Public servants need enabling environment to deliver – President Mahama

President John Mahama
President John Mahama

President John Dramani Mahama on Monday said public servants needed an enabling environment and accountability framework to execute their mandates in an answerable and responsible manner.

He said the accountability framework would enable the public servants to be accountable to citizens in ways that promoted open government and citizen participation.

President Mahama said that would translate into the realization that as public servants, “we must acknowledge and assume responsibility for our actions, decisions, and policies as well as embrace our obligation to report and explain our actions, decisions and policies to our citizens”.

The President said this in a speech delivered on his behalf by Ms Hannah Serwaah Tetteh, Minister of Foreign Affairs and Regional Integration, at the opening of the Fourth Biennial Africa Public Service Day in Accra.

The Africa Public Service (APS) Day, which is celebrated on June 23 every year, is an entrenched continental event in Africa to reflect the functions of the Civil/Public Service as well as recognise the positive contribution of public servants and their benefits to the population, civil society, private sector and government.

Public service ministers from Africa, diplomats from Africa Union Secretariat, academics, parliamentarians, representatives from ECOWAS, and student bodies are participating in the week-long celebration.

It is on the theme: “Africa Public Service in the Age of Open Government: Giving Voice to Citizens”.

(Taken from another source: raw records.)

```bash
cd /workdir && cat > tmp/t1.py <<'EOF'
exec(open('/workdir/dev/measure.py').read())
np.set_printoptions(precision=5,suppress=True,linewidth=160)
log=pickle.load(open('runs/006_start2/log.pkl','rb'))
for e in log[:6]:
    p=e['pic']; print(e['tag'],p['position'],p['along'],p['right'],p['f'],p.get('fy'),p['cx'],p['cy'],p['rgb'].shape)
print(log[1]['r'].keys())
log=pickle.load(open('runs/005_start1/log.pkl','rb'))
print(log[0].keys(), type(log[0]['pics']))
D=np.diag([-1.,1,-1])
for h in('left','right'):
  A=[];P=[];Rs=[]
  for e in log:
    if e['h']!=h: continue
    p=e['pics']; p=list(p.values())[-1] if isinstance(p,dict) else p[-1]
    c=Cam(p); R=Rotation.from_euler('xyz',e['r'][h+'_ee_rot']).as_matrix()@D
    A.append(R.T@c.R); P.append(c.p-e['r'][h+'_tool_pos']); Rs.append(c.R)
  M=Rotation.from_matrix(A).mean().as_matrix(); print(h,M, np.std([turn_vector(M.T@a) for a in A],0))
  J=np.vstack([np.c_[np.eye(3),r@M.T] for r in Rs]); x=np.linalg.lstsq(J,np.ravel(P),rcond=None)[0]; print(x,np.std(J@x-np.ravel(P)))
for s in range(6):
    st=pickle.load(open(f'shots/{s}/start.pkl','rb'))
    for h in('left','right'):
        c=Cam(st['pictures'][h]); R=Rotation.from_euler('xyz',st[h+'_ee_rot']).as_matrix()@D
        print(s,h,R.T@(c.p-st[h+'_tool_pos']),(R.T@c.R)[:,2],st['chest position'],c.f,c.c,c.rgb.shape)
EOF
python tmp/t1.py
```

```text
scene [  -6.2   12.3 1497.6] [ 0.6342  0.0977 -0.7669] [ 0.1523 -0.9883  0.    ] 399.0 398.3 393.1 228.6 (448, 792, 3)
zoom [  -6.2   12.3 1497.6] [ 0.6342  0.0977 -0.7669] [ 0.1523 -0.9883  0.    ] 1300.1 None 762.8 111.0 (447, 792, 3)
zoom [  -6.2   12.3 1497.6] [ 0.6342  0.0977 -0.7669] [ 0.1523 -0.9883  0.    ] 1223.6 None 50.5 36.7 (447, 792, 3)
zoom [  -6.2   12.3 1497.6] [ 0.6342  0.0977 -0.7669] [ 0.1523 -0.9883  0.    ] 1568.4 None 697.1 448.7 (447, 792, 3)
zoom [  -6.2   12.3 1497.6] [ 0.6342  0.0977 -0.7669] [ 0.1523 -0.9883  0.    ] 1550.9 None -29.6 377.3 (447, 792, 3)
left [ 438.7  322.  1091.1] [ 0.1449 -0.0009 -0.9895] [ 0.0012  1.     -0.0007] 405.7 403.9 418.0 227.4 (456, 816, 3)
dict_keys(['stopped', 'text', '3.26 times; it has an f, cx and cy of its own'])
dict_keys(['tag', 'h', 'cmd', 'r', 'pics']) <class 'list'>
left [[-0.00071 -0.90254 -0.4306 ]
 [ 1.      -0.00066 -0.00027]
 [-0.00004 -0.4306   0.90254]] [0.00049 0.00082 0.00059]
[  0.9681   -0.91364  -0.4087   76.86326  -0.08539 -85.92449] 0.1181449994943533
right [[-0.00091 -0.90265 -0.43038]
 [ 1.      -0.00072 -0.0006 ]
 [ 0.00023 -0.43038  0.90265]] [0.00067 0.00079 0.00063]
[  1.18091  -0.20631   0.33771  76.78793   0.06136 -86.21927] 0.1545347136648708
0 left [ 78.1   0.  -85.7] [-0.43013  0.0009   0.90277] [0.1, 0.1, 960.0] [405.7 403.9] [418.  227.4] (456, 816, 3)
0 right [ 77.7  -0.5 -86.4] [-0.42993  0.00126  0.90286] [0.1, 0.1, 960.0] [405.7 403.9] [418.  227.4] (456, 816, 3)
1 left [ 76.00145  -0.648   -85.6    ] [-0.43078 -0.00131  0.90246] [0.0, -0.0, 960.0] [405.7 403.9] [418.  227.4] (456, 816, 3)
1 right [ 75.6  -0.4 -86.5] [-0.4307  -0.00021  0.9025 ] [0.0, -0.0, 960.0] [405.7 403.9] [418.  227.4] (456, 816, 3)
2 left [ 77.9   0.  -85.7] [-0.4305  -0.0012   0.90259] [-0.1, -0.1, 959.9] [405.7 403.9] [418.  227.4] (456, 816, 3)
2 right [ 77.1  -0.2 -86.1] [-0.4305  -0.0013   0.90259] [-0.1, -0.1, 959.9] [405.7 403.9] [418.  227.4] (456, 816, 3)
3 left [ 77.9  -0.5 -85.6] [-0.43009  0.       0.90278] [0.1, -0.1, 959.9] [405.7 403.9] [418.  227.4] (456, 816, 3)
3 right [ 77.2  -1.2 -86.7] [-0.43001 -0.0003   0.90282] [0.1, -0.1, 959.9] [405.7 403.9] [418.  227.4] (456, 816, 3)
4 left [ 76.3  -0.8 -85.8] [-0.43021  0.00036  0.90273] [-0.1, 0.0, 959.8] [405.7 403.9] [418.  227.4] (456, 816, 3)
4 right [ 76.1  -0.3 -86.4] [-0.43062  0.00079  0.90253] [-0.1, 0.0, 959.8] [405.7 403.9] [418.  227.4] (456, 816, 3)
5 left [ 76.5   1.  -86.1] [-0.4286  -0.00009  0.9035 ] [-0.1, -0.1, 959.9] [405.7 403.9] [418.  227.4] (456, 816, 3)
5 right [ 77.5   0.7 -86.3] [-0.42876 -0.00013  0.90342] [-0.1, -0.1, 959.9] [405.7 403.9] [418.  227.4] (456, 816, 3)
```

President Mahama said the theme for the forum was apt, relevant and appropriate for the time, especially with the rise of democratic movements the world over and in Africa where citizens are asking for a greater say and participation in the policy making processes and in governance.

“All governments in Africa are currently faced with new challenges of governance and are making concerted efforts at the national, sub-regional, regional, districts and international levels to forge partnership with non-governmental organisations, civil society organisations, business communities, the private sector, the labour unions and others,” he said.

He said partnership was critical because no government alone had all that it took to meet the needs of the people.

President Mahama said while each government had its manifesto programmes and national goals to fulfil, “we must accept that for proper participation, there is the need for giving voice and political space to our citizens through effective citizen engagement to reconcile their multiple interests with national aspirations”.

He said engagements helped to deepen democracy, strengthen social capital, promote pro-poor initiatives, facilitate efficiency, promote sustainable growth and socio-economic development, equity and social justice.

President Mahama, therefore, called for the strengthening of the existing institutions by ensuring that the necessary structures, systems and procedures were in place to tackle emerging challenges that went with rapid economic and social transformation to build strong institutions nested in the rule of law.

He announced that Ghana is developing mechanisms for promoting citizen-based monitoring and evaluation of public policies and programmes to provide feedback and suggestions on ways of improving social and economic development programmes.

President Mahama said in the area of local governance, government recognized the valuable role of traditional institutions which served as verifiable mouthpieces for giving voice to the local and marginalized poor.

“We are working closely with our National House of Chiefs; the Ministry of Chieftaincy and Traditional Affairs; prominent local opinion leaders including community based organizations of our rural folks and citizen groups to provide a more viable and sustainable interface between the concerns and the government in enhancing local economic development,” he said.

Mr Alhassan Azong, Minister of State at the Presidency, responsible for Public Sector Reforms, said the APS Forum was a unique global capacity-building event on public governance.

He said it provided an opportunity to build a shared understanding among all actors on innovations, policy and practices that member states could adopt to revitalize their public administration systems to promote greater socio-economic development.

Mr Azong said every year the forum focused on a specific critical area of public governance and explored an organic way the different dimensions, approaches and implications for service delivery to the citizenry could be harmonised.

He expressed the hope that the forum would assist them to explore, share knowledge and experience about the innovations, policies and practices for rejuvenating public administration, including the delivery of public services, with a citizen-centered focus.